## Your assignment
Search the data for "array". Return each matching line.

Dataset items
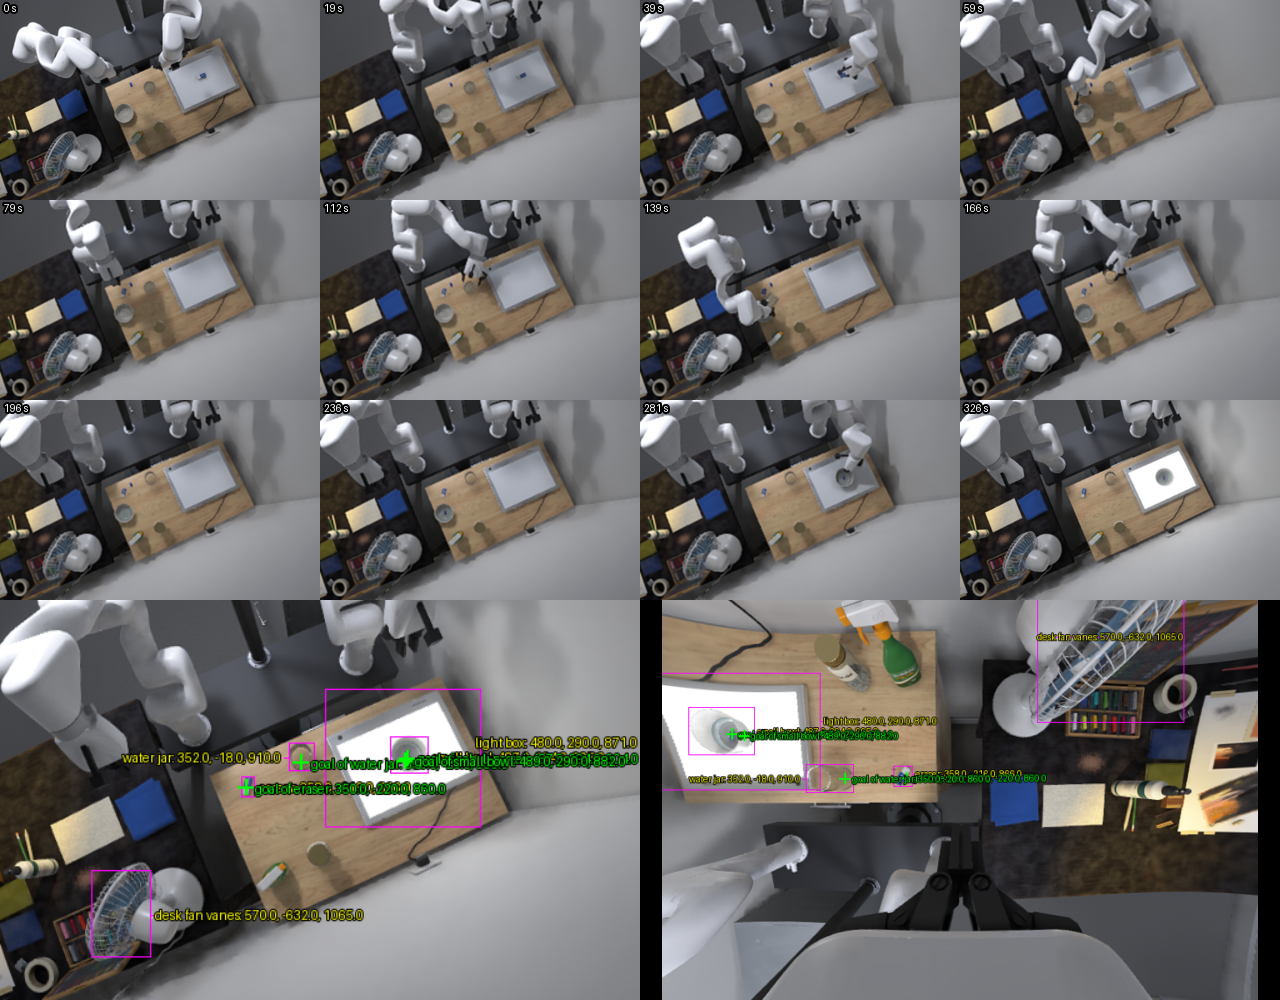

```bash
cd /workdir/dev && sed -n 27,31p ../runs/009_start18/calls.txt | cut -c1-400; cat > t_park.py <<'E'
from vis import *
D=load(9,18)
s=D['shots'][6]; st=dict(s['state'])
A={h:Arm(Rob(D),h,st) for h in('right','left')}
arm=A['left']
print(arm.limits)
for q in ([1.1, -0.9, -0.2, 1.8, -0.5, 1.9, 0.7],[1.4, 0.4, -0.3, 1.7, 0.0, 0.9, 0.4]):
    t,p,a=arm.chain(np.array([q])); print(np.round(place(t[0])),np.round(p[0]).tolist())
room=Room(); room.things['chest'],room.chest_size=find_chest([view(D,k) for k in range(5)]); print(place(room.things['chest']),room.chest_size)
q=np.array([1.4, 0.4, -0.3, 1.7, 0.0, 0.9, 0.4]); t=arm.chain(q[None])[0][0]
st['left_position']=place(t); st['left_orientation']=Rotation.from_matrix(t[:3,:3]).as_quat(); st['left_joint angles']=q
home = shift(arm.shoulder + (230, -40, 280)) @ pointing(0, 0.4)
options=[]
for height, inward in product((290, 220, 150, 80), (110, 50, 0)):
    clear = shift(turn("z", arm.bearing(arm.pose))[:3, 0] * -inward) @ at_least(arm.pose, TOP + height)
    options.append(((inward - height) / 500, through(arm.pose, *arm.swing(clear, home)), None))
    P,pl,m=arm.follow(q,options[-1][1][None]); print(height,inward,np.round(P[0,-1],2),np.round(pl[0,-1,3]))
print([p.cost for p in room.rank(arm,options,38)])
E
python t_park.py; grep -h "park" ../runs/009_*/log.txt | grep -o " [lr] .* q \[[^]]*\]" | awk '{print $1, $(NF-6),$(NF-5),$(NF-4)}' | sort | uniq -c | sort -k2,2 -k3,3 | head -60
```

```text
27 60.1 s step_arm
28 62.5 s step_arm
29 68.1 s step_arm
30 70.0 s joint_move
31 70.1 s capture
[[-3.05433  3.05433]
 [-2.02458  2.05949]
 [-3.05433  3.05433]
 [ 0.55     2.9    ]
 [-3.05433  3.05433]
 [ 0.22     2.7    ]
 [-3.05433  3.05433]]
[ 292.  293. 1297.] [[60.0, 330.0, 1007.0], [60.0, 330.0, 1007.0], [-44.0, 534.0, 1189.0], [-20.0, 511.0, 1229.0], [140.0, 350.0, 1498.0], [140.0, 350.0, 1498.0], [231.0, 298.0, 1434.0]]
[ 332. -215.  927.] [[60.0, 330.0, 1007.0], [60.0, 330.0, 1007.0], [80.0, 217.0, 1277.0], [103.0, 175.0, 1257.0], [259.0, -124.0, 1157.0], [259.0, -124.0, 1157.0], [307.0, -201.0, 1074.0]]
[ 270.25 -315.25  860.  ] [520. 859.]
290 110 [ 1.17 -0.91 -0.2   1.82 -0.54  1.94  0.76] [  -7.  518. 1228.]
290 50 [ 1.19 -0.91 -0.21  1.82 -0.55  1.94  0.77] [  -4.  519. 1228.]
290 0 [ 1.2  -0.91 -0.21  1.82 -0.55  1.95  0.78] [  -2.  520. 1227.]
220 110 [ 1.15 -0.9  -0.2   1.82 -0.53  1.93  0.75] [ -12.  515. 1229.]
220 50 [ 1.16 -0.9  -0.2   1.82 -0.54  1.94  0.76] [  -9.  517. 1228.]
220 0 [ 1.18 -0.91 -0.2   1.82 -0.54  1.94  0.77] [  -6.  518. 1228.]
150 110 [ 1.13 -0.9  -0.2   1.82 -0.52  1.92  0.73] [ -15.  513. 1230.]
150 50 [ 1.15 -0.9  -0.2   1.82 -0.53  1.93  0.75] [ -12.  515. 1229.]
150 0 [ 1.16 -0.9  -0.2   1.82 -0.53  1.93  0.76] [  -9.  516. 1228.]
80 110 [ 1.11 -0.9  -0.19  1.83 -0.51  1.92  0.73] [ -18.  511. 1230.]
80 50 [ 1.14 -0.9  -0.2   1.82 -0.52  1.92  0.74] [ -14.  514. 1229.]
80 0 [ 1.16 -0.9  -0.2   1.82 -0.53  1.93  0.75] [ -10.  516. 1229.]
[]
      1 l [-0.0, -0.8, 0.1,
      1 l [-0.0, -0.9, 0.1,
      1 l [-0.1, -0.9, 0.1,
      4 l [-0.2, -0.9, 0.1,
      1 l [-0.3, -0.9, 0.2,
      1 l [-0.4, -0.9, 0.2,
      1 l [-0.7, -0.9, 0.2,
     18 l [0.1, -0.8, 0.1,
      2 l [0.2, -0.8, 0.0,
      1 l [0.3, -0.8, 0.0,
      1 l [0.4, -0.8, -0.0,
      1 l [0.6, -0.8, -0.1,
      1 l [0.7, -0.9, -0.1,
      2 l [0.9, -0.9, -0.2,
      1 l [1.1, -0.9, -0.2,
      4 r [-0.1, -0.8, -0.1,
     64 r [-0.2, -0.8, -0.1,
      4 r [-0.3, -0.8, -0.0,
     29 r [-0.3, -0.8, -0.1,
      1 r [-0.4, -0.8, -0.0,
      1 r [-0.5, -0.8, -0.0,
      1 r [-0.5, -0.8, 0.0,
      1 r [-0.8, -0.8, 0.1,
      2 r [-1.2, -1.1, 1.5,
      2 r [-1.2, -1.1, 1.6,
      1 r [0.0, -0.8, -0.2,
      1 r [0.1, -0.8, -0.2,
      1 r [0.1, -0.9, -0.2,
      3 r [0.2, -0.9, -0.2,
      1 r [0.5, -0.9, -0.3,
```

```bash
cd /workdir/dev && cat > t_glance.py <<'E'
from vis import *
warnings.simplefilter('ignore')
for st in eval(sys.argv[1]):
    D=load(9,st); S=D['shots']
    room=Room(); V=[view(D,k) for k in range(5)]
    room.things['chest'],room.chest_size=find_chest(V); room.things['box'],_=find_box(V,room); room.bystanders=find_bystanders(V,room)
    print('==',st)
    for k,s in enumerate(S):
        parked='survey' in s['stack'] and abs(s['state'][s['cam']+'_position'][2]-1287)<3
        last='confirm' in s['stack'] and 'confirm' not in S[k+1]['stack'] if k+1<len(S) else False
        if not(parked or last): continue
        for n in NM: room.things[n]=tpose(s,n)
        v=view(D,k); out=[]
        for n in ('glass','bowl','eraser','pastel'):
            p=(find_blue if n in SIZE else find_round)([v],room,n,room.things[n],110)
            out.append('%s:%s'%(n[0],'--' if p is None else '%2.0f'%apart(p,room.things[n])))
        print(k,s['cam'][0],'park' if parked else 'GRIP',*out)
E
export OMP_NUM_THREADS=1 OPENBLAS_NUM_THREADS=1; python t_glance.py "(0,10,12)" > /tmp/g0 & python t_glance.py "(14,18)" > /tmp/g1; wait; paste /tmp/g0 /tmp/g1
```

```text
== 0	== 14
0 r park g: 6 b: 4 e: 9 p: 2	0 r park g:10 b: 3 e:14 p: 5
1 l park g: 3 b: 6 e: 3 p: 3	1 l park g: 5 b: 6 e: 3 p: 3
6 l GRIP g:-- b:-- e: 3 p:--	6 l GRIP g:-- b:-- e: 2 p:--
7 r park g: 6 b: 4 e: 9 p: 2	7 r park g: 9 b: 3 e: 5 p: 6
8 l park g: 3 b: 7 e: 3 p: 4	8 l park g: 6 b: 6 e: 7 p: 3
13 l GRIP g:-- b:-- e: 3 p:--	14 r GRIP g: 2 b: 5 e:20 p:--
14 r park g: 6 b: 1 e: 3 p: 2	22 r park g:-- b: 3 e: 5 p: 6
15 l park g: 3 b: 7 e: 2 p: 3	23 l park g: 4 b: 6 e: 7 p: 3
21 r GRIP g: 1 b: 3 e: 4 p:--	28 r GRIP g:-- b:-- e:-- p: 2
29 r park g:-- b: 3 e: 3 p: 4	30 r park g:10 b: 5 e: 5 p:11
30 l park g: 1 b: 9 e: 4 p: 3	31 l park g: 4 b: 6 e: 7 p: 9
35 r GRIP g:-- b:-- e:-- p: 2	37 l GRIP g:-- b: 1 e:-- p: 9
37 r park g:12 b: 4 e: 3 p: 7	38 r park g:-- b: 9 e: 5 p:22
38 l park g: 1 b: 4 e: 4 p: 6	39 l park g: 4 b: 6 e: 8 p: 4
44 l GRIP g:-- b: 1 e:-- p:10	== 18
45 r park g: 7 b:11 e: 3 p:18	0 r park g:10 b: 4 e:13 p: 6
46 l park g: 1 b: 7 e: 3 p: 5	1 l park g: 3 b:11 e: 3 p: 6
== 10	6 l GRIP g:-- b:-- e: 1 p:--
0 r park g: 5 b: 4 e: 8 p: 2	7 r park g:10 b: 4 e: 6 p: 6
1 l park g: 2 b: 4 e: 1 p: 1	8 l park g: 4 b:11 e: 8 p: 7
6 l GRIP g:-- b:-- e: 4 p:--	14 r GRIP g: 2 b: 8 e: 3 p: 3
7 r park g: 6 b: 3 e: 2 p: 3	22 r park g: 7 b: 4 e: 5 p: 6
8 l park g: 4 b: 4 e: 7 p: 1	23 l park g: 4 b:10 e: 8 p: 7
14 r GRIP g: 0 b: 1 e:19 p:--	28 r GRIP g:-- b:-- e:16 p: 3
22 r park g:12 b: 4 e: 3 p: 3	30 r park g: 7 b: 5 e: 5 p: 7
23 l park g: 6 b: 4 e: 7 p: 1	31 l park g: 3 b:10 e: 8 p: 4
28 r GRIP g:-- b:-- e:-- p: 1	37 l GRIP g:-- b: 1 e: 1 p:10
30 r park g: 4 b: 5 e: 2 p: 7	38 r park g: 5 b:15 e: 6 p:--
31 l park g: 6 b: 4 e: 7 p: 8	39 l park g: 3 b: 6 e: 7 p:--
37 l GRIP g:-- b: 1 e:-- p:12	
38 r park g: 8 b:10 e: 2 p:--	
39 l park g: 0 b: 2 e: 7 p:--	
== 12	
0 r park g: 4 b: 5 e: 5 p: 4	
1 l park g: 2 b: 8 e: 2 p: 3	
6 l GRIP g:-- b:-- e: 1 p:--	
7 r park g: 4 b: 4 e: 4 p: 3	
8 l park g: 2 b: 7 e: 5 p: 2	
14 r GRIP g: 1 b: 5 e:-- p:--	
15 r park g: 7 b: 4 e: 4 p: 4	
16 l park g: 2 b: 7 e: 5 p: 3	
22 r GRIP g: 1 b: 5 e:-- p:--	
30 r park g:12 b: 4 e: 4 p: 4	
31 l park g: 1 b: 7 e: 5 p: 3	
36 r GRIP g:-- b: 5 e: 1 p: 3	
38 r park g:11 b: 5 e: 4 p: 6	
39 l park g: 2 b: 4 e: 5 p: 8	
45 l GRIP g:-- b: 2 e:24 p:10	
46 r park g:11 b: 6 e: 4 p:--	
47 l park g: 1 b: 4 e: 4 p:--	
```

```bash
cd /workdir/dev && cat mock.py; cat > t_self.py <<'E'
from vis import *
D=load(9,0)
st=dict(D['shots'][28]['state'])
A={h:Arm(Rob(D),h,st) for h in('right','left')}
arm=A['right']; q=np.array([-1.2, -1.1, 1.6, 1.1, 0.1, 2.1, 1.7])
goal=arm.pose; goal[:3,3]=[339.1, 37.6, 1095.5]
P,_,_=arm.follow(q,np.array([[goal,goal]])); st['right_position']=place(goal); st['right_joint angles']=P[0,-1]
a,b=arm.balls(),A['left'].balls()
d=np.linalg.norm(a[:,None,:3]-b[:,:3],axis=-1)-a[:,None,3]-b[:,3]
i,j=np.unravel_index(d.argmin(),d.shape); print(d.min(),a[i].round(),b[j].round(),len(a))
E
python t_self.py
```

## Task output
    t,p,a=arm.chain(np.array([q])); print(np.round(place(t[0])),np.round(p[0]).tolist())
q=np.array([1.4, 0.4, -0.3, 1.7, 0.0, 0.9, 0.4]); t=arm.chain(q[None])[0][0]
arm=A['right']; q=np.array([-1.2, -1.1, 1.6, 1.1, 0.1, 2.1, 1.7])
P,_,_=arm.follow(q,np.array([[goal,goal]])); st['right_position']=place(goal); st['right_joint angles']=P[0,-1]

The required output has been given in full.